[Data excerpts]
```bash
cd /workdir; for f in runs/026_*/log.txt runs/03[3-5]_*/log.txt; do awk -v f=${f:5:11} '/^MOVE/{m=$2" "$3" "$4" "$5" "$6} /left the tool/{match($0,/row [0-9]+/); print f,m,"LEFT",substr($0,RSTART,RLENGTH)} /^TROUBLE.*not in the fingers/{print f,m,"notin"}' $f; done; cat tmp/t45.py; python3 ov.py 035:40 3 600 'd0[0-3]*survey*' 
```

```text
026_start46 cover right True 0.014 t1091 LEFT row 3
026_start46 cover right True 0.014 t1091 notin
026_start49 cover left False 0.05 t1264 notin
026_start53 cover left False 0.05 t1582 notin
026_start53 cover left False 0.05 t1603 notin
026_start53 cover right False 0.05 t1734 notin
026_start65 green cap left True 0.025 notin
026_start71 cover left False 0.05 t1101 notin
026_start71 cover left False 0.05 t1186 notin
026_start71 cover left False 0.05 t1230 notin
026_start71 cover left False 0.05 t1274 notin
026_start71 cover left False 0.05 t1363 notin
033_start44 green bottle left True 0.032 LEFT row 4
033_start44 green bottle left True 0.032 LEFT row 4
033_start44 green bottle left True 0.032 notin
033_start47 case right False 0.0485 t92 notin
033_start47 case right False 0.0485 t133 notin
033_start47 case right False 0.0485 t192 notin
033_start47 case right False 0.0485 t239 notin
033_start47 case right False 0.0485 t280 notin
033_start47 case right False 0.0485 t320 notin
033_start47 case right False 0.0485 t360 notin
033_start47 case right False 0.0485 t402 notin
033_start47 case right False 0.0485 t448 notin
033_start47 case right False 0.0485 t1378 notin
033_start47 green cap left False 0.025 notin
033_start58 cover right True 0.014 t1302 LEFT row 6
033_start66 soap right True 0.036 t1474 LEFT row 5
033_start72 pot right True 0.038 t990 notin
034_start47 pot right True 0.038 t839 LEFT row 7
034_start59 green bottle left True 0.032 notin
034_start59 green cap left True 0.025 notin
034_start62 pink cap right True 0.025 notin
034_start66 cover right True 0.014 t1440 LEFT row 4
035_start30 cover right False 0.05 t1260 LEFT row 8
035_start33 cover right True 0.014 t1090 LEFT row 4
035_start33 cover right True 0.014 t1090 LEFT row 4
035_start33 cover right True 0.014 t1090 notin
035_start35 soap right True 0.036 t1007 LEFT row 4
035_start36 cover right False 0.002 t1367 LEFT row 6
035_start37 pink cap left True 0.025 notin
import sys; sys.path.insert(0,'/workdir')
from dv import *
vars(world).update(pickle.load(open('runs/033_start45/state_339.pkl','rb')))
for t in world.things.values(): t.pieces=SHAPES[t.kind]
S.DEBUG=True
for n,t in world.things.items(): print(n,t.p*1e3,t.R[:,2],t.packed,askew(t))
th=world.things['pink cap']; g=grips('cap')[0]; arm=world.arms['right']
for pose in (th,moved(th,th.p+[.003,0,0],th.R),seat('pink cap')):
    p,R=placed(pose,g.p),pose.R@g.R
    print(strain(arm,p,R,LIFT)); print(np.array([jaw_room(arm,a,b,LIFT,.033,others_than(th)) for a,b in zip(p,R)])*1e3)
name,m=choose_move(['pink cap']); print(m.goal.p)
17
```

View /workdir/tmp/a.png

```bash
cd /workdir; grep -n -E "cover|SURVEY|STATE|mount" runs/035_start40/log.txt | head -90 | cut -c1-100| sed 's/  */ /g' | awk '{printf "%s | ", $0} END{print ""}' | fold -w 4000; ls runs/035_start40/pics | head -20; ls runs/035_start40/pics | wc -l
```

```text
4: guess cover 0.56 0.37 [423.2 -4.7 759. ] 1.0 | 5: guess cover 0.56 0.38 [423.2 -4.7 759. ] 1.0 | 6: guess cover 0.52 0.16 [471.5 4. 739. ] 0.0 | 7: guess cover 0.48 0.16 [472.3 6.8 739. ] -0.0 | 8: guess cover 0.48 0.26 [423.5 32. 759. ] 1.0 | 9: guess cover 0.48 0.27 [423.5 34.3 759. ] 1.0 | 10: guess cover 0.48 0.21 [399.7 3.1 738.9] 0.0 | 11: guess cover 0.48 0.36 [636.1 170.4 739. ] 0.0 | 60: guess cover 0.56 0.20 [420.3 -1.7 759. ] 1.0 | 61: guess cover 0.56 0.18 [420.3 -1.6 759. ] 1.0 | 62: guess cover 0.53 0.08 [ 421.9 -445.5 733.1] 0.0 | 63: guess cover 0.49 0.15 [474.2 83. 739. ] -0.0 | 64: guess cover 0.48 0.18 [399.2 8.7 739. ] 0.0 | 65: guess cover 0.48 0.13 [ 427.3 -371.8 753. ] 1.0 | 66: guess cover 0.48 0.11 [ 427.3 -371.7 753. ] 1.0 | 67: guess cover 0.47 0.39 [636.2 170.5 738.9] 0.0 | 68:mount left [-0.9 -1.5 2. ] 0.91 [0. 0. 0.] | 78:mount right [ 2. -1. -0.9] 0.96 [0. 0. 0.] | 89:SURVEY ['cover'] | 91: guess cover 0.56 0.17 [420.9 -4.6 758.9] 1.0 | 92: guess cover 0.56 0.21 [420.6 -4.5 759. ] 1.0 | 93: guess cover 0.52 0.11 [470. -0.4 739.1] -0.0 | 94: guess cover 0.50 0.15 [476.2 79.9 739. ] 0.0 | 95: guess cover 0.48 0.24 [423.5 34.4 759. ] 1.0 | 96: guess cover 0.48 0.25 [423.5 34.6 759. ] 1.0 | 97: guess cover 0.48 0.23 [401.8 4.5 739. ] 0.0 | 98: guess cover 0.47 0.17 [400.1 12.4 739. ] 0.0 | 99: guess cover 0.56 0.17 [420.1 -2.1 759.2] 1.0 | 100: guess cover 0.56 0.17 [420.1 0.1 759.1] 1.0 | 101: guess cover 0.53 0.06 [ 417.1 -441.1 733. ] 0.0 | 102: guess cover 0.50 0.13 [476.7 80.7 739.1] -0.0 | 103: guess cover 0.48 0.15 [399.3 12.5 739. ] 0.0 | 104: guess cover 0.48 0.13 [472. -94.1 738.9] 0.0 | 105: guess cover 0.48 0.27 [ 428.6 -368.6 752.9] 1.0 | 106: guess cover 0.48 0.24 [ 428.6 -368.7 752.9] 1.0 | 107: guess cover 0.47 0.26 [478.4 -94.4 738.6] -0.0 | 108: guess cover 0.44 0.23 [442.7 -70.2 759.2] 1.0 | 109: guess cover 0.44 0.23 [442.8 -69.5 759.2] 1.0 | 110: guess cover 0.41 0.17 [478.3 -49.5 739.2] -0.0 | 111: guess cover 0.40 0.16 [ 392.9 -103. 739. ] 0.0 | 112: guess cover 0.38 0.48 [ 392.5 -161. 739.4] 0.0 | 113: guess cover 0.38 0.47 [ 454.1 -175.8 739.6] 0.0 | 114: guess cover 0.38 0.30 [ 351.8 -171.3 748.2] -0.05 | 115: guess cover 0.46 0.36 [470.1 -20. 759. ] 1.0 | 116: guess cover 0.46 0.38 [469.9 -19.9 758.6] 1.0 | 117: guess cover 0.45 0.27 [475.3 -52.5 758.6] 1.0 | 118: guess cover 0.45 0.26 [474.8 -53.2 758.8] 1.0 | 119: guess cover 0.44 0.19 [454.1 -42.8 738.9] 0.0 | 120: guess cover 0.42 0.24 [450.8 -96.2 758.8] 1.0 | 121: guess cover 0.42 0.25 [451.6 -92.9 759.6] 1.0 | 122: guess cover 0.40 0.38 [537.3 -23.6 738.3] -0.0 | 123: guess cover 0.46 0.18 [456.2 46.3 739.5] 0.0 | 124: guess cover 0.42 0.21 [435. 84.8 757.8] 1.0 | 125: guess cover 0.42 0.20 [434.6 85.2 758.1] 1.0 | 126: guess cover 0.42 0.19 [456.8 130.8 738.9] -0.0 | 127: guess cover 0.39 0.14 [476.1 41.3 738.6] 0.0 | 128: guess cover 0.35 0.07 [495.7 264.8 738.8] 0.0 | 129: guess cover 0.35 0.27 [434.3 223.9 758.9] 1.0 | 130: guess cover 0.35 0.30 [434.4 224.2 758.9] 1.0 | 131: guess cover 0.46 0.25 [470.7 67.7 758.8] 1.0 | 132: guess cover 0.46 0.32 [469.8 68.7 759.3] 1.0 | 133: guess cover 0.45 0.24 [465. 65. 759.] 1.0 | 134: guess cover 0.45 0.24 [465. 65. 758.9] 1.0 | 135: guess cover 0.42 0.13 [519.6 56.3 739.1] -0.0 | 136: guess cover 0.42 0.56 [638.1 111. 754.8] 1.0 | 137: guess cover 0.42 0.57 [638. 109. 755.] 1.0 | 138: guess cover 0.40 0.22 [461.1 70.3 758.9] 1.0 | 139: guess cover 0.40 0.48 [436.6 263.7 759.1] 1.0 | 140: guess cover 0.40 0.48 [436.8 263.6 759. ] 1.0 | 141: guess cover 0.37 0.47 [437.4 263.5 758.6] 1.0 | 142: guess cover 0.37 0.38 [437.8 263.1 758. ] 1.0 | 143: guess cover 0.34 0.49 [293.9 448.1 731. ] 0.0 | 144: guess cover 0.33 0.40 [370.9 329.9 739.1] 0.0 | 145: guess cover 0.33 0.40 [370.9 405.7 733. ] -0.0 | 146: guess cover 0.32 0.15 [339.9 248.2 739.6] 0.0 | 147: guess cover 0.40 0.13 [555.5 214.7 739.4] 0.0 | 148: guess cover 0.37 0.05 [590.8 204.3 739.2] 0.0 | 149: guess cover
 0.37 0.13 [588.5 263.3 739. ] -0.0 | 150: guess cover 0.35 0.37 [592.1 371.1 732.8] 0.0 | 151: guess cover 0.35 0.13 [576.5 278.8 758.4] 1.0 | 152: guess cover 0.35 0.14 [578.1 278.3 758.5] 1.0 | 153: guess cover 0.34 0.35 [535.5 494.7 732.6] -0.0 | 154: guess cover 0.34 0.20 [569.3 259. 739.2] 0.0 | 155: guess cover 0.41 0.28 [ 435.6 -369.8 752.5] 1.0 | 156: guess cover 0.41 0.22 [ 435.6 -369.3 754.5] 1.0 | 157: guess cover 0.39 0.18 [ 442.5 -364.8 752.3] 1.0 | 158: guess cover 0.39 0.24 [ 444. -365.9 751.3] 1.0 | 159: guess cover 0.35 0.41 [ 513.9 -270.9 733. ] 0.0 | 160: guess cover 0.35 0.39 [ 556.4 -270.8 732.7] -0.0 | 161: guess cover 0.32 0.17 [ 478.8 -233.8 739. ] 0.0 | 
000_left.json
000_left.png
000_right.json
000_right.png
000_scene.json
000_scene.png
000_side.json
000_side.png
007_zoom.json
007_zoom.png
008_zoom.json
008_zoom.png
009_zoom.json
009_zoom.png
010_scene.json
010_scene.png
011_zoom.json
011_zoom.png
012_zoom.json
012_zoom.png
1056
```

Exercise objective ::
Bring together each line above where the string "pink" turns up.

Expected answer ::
034_start62 pink cap right True 0.025 notin
035_start37 pink cap left True 0.025 notin
th=world.things['pink cap']; g=grips('cap')[0]; arm=world.arms['right']
for pose in (th,moved(th,th.p+[.003,0,0],th.R),seat('pink cap')):
name,m=choose_move(['pink cap']); print(m.goal.p)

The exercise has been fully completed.